Rosen Rides In, Sees Squirrel, Yells Bear!

Sounds Alarm While Alarm’s Turned Off

Nevada’s own Senator Jacky Rosen recently visited a Reno business with a good story and a bad case of nerves. She arrived with cameras and concern, tellin’ of catastrophe and calamity brought on by President Trump’s tariffs — those fearsome duties squeezing the lifeblood out of plucky entrepreneurs.

But as with many a political tale, there’s a mite more shadow than substance once the dust settles.
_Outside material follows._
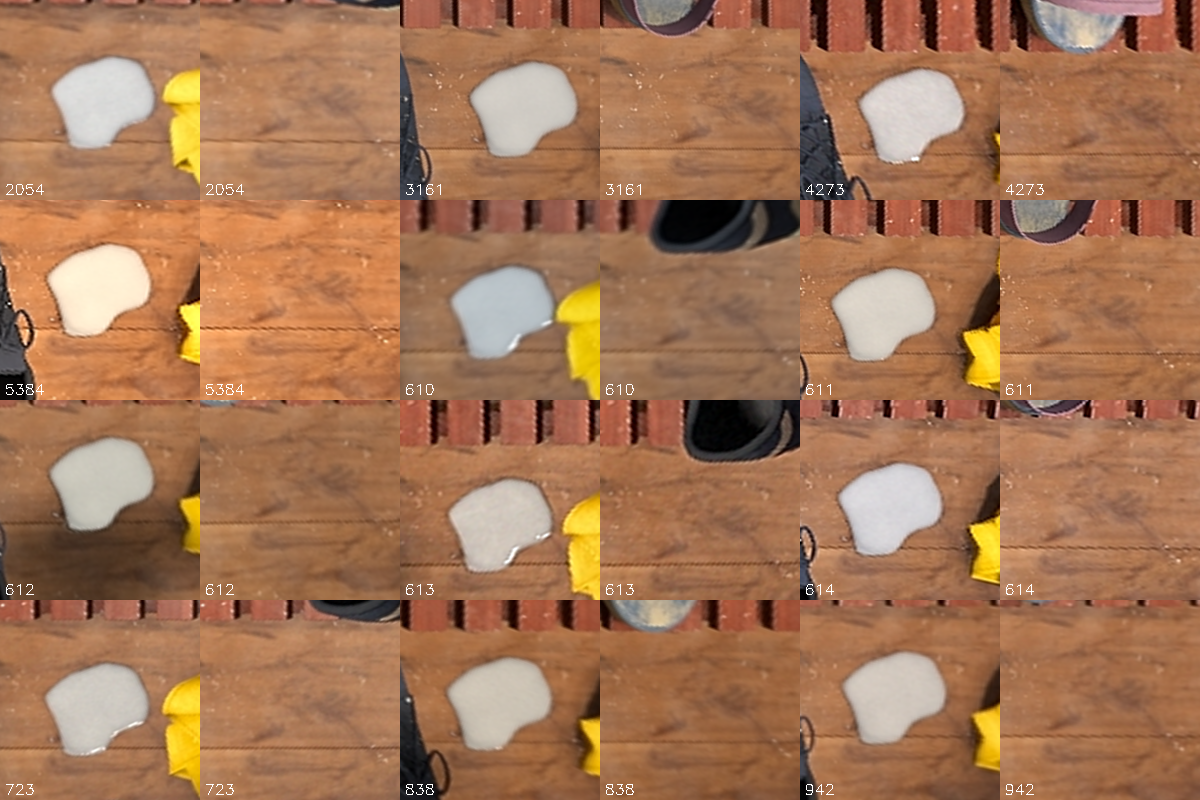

The business in question, Orucase, is the creation of one Isaac Howe, a fellow who started broke, hungry, and possessed of a sturdy dream–to fly with a bicycle without having to pawn his shoes to pay the baggage fees. He turned that notion into a company that makes high-end travel cases for athletes and set up shop–with a heart full of hope and a warehouse full of goods from Vietnam.

Mr. Howe says he’s concerned—nay, nearly paralyzed—by a 46 percent tariff the Trump Administration proposed months ago on imports from Vietnam. He wrote to Senator Rosen, soundin’ the alarm, and she showed up wavin’ the torch of justice and promisin’ to fight the big fight against those mean tariffs–only one small problem–those tariffs in question got suspended.

Done away with. Set aside like last year’s campaign signs.

You’d think this small but crucial fact would’ve earned a mention from the good Senator–with truth being the currency of trust and all. But no—Rosen chose instead to hoist the panic flag and march around, hopin’ nobody’d peek behind the curtain to see that the tariff got laid to rest already.

“I have cargo on the water,” Mr. Howe said as if the administration might spring a policy change like a jack-in-the-box once his crate touches port. But that’s politics for you — always seein’ for storms on a sunny day.

Rosen claimed she got deluged by “thousands and thousands” of messages, which, if true, means either Nevada’s business community has suddenly discovered the art of copy-and-paste email or the Senator’s inbox is a little more dramatic than reality requires. She paints a picture of economic doomsday but forgets to add that the sky she says is fallin’ has been patched up and braced for now.

So what we have here, dear reader, is the classic art of molehill magnification. Senator Rosen findin’ a man in Reno with jitters, declarin’ emergency surgery’s needed–while the cause got the cure already.

I ain’t sayin’ tariffs ain’t worth watchin’— they are, but I do say it’s hard to take a fire alarm seriously when the buildin’ ain’t burnin’–and the fire marshal’s already gone home to supper.

The difference between a real problem and a political one is that the real problem usually shows up without a press conference.